Est-ce qu’Israël arrêtera à la dernière minute d’inonder les territoires occupés avec des colons ? Est-ce que l’entreprise sioniste conserve l’option de retourner en arrière pour devenir une entreprise morale ? Est-ce que l’Etat Juif choisit la vie, ou préfère se dissoudre inconsciemment dans une occupation qui menace de devenir éternelle ?
Jusqu’à maintenant les réponses sont claires : non, non et non. Le Likoud et Danny Danon préfèrent la « Terre d’Israël » à l’ « Etat d’Israël ». Le Foyer Juif de Naftali Bennet est déterminé à noyer le foyer national juif dans le marécage de la décadence coloniale. Yesh Atid (« Il y a un avenir ») de Yair Lapid est en train de se transformer en l’un de ces partis
opportunistes, tournant le dos à l’avenir sioniste. Comme l’a dit la Présidente du parti Travailliste Shelly Yachimovitch à la Knesset, maintenant que les partis Travaillistes-MeretzKadima siègent dans l’opposition, le gouvernement de droite-droite-droite est sur le point d’instaurer une réalité binationale qui serait irréparable.
Du point de vue des colons, tout va bien. Leur situation n’a jamais été aussi confortable. La communauté internationale intériorise lentement le fait que le problème fondamental du Moyen-Orient n’est pas le conflit israélo-palestinien, mais la culture politique pathologique du Monde arabe. […] A l’heure actuelle, il n’y a aucun pouvoir, à l’intérieur ou à l’extérieur d’Israël, qui peut forcer Israël à se sauver lui-même de ses colons. Le plus important ministre du gouvernement – le ministre du Logement et de la Construction, Uri Ariel – peut donner suite à l’élan initié au premier trimestre de l’année. Le gouvernement du « non-avenir » le laissera continuer à battre des records en Judée Samarie. Tandis que 20 ministres sont engagés dans toutes sortes d’absurdités, le ministre du Logement enterre le sionisme sur les collines.

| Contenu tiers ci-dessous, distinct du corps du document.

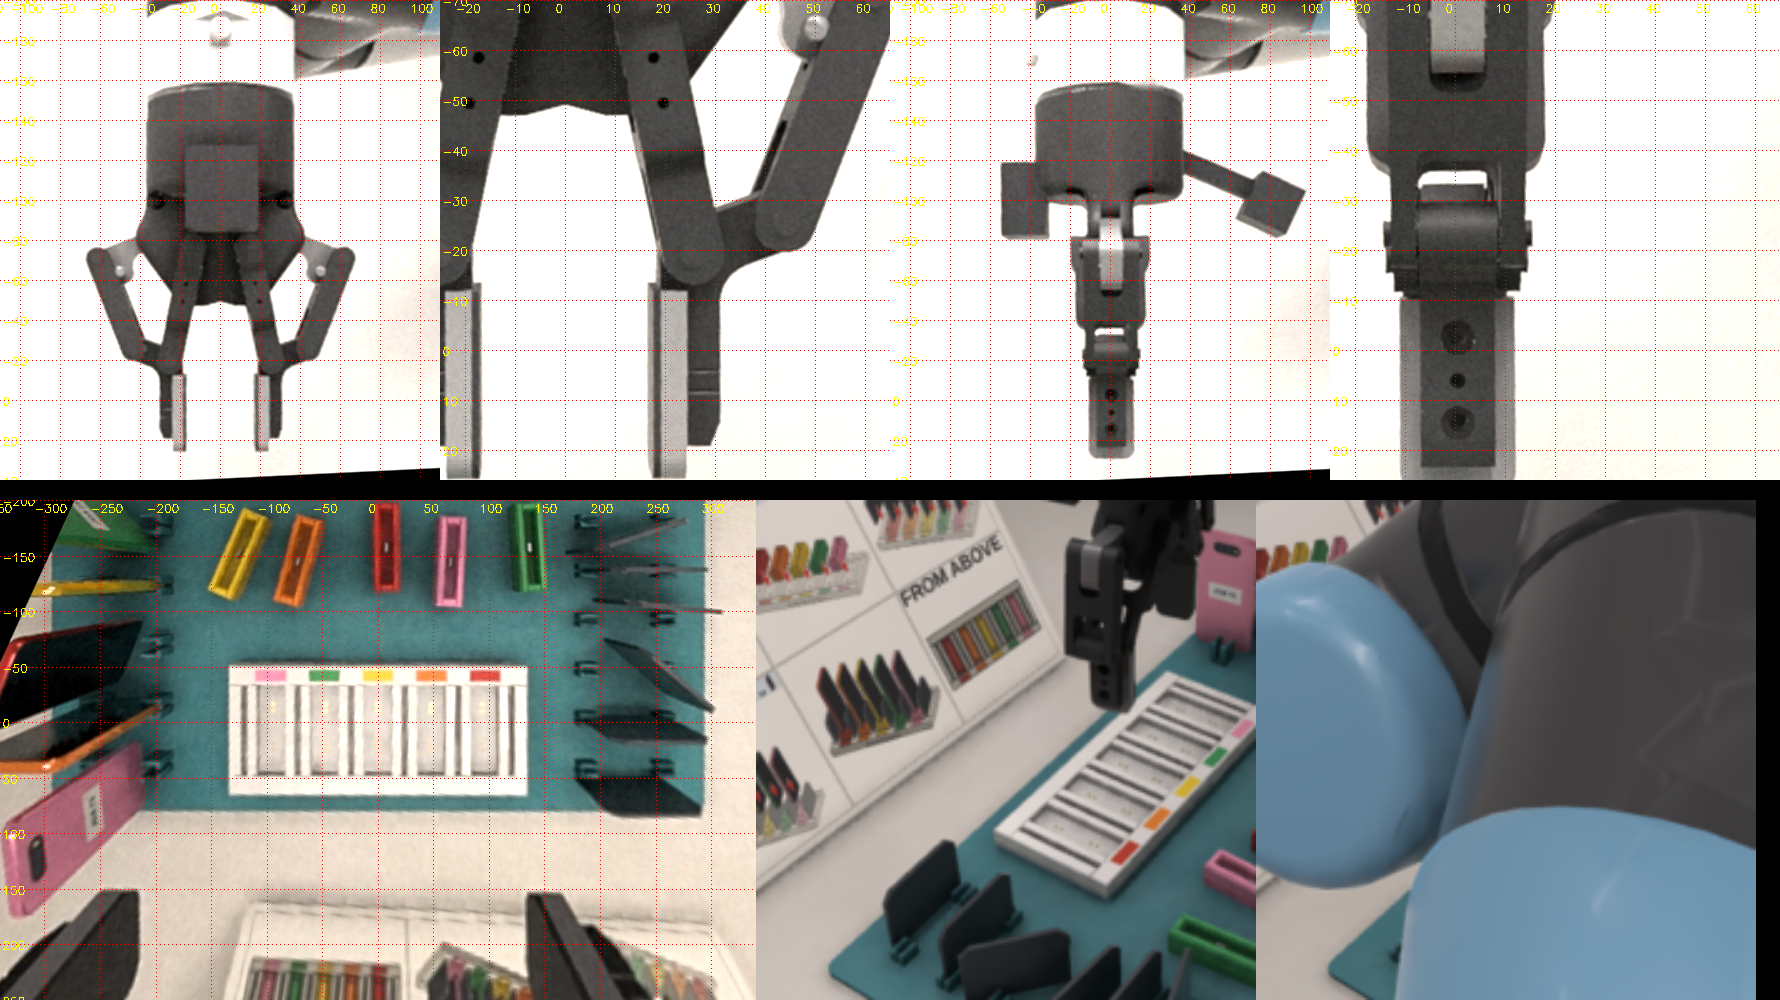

Cependant, du point de vue des israéliens, cela ne va pas bien. Pas bien du tout. Il est vrai qu’il y aura bientôt un budget, qu’il y aura bientôt « un partage équitable du fardeau », et qu’un très bel été s’annonce en perspective. Les restaurants le long de la côte seront pleins et les discothèques de Tel-Aviv seront plus dynamiques que jamais. Mais le fait qu’en 2013,
les Israéliens n’aient toujours pas de parti politique sain qui les protègent contre les colonies signifie qu’alors même qu’ils vivent dans l’insouciance, ils se dirigent à pas de géant vers leur mort. Ils ont beau avoir gagné, ils se suicident tout-de-même. Ce pays a, dans le passé, connu un certain nombre de suicides. Mais jamais il n’y eut de suicide plus spectaculaire, plus doux ni plus inutile que le suicide silencieux qui est en train de se commettre maintenant.